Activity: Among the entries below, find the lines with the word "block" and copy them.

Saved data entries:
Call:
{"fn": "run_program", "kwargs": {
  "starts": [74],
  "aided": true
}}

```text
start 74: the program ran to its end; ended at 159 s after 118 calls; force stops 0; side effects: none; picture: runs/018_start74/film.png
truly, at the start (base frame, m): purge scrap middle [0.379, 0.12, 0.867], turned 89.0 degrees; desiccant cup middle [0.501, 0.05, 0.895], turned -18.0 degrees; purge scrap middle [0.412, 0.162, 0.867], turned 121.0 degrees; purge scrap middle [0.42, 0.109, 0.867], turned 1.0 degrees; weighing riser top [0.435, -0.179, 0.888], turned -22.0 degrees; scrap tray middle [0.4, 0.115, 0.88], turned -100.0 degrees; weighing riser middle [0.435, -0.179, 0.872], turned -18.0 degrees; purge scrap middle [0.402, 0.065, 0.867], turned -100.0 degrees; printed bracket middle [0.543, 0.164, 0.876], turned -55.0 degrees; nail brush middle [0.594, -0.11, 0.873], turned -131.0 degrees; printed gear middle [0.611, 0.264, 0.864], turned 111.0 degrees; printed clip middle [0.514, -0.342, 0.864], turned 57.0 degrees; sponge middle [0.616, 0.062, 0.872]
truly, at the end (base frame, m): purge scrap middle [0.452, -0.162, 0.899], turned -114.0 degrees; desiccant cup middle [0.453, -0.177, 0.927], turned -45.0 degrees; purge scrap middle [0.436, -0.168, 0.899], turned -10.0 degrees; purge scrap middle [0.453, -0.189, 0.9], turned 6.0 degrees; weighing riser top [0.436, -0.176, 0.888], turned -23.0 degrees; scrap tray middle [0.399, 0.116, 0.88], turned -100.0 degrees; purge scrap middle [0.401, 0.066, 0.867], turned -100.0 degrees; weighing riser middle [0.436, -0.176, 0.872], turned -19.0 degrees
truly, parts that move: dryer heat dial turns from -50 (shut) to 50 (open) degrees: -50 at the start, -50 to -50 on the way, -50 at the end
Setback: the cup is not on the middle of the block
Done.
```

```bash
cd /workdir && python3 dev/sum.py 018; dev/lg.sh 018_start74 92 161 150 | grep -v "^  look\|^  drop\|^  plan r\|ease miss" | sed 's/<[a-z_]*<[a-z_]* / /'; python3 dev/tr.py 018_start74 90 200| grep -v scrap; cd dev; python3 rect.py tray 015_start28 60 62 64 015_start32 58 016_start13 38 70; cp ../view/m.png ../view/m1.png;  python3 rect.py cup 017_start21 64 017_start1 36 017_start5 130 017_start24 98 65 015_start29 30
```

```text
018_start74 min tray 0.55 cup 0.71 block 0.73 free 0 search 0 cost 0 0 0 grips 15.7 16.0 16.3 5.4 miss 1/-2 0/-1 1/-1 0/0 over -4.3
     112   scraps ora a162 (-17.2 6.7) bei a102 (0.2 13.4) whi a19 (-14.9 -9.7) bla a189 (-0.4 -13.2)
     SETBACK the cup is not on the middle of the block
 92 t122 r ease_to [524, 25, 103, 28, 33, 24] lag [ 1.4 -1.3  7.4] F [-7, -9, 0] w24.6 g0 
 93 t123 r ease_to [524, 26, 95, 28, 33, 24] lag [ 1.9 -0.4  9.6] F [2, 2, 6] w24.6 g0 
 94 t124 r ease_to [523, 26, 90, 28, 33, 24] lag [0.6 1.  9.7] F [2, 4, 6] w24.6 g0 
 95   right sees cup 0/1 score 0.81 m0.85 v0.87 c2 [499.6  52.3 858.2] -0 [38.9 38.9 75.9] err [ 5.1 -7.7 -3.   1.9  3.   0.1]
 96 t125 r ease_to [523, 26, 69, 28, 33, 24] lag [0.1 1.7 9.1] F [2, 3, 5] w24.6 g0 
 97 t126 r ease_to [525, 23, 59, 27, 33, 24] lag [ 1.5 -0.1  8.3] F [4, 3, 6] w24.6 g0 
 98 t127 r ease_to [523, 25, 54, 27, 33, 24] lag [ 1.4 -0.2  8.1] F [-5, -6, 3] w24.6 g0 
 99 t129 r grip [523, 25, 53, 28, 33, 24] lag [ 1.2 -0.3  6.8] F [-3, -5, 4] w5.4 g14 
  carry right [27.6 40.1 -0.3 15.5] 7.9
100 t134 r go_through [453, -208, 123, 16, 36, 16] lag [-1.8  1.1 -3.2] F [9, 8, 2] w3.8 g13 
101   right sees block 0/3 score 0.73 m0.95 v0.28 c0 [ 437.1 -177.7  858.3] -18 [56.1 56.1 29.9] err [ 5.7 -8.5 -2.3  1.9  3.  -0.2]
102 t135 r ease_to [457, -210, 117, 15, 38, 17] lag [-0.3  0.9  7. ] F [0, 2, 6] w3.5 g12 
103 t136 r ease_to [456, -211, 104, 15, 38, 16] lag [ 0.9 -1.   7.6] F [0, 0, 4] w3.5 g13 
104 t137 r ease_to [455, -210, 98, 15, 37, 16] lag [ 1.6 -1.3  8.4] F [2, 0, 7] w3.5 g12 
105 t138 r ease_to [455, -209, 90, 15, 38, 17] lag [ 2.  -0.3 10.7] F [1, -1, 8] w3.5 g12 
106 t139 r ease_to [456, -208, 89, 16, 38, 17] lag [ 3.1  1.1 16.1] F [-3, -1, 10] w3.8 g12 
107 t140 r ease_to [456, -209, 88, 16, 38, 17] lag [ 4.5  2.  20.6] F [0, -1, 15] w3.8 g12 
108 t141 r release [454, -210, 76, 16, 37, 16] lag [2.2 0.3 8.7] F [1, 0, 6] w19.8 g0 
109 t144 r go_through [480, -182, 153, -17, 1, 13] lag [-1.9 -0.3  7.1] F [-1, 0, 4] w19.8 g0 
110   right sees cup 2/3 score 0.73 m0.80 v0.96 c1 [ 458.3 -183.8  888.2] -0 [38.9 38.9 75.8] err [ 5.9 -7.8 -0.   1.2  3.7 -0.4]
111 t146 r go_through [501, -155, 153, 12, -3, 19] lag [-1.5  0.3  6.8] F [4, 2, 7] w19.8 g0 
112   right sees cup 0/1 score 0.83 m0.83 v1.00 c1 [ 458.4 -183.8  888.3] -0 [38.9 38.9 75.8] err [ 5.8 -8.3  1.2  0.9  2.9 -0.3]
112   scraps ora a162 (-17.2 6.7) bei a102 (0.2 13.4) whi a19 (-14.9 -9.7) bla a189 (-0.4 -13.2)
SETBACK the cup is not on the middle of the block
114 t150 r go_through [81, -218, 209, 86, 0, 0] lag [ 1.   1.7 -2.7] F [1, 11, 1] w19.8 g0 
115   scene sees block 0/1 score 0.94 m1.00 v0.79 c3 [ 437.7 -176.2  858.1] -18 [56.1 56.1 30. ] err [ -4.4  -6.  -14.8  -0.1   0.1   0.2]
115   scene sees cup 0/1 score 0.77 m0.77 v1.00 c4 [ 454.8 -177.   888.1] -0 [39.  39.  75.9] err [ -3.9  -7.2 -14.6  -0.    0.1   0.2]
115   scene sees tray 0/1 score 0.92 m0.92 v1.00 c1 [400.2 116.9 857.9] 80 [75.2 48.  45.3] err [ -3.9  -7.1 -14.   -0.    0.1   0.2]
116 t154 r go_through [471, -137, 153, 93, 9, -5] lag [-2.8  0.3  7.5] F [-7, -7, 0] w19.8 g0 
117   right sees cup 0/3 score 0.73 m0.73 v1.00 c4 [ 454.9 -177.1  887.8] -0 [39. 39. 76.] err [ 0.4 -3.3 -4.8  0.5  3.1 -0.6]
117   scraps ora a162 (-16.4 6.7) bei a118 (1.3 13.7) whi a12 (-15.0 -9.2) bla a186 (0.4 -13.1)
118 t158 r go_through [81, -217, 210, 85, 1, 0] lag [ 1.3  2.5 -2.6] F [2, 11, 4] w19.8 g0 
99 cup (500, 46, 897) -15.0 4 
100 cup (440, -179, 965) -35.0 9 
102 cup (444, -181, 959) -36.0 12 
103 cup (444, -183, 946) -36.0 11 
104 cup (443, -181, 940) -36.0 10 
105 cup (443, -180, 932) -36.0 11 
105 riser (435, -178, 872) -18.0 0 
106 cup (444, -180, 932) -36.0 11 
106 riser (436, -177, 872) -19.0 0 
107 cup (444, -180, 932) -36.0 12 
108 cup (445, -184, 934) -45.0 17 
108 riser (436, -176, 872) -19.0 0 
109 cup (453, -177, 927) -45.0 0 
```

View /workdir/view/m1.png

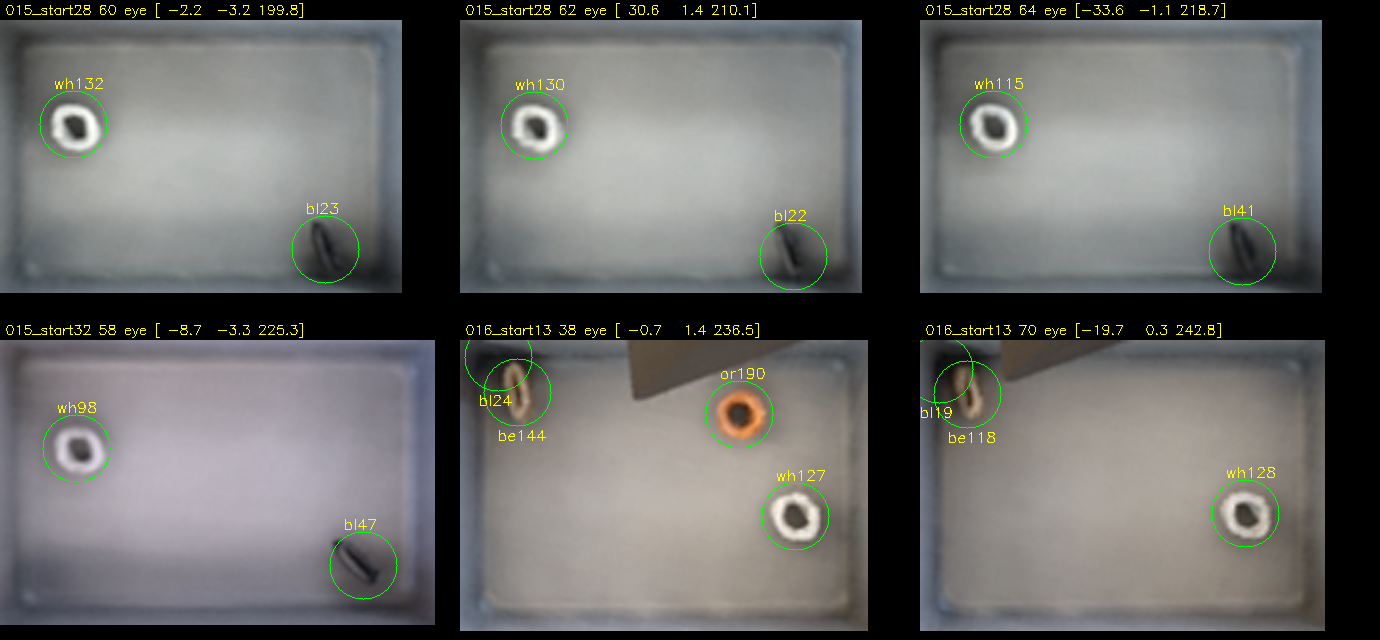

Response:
Setback: the cup is not on the middle of the block
018_start74 min tray 0.55 cup 0.71 block 0.73 free 0 search 0 cost 0 0 0 grips 15.7 16.0 16.3 5.4 miss 1/-2 0/-1 1/-1 0/0 over -4.3
     SETBACK the cup is not on the middle of the block
101   right sees block 0/3 score 0.73 m0.95 v0.28 c0 [ 437.1 -177.7  858.3] -18 [56.1 56.1 29.9] err [ 5.7 -8.5 -2.3  1.9  3.  -0.2]
SETBACK the cup is not on the middle of the block
115   scene sees block 0/1 score 0.94 m1.00 v0.79 c3 [ 437.7 -176.2  858.1] -18 [56.1 56.1 30. ] err [ -4.4  -6.  -14.8  -0.1   0.1   0.2]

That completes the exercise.